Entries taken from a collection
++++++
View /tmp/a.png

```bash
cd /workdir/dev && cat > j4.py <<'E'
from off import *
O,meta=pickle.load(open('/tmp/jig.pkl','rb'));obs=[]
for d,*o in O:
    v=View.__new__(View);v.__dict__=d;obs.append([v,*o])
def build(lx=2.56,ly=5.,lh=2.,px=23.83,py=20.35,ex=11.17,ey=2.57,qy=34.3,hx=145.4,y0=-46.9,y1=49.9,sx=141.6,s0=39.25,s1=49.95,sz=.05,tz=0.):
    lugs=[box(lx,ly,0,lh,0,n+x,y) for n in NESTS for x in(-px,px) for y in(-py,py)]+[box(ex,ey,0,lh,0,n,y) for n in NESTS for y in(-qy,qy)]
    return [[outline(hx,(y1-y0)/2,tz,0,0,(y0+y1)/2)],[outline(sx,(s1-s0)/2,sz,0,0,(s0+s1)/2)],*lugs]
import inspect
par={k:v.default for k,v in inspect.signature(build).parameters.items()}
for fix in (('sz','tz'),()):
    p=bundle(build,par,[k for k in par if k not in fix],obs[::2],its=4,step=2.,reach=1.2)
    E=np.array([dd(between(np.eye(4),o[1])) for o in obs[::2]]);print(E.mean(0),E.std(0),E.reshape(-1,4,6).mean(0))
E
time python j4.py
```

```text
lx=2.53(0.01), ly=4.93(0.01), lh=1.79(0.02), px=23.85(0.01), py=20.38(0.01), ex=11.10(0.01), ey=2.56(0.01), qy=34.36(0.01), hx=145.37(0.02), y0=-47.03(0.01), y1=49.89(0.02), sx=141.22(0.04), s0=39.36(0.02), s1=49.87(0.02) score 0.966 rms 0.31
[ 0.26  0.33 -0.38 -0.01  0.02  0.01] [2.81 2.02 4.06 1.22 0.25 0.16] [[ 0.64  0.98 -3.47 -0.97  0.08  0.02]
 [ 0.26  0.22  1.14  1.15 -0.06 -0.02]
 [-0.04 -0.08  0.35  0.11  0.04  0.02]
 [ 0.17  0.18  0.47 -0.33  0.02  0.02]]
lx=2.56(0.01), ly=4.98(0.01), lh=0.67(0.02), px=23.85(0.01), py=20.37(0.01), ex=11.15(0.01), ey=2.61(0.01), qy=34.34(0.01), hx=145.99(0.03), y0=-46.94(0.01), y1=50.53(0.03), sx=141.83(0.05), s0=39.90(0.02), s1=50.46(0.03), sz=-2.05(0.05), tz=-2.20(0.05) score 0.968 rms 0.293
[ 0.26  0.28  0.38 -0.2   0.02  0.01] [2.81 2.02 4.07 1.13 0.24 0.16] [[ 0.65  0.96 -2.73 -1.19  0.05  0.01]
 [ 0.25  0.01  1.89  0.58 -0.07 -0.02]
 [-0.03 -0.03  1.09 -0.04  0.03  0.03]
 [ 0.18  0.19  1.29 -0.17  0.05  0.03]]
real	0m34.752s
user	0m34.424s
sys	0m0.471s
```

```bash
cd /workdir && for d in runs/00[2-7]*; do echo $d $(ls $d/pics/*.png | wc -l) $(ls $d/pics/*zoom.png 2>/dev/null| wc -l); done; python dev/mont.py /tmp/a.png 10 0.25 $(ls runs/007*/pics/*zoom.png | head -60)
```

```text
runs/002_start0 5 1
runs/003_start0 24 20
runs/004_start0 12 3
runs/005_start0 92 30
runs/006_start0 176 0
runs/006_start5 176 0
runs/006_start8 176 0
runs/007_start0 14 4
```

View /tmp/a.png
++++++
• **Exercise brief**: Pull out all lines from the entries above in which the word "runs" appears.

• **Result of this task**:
cd /workdir && for d in runs/00[2-7]*; do echo $d $(ls $d/pics/*.png | wc -l) $(ls $d/pics/*zoom.png 2>/dev/null| wc -l); done; python dev/mont.py /tmp/a.png 10 0.25 $(ls runs/007*/pics/*zoom.png | head -60)
runs/002_start0 5 1
runs/003_start0 24 20
runs/004_start0 12 3
runs/005_start0 92 30
runs/006_start0 176 0
runs/006_start5 176 0
runs/006_start8 176 0
runs/007_start0 14 4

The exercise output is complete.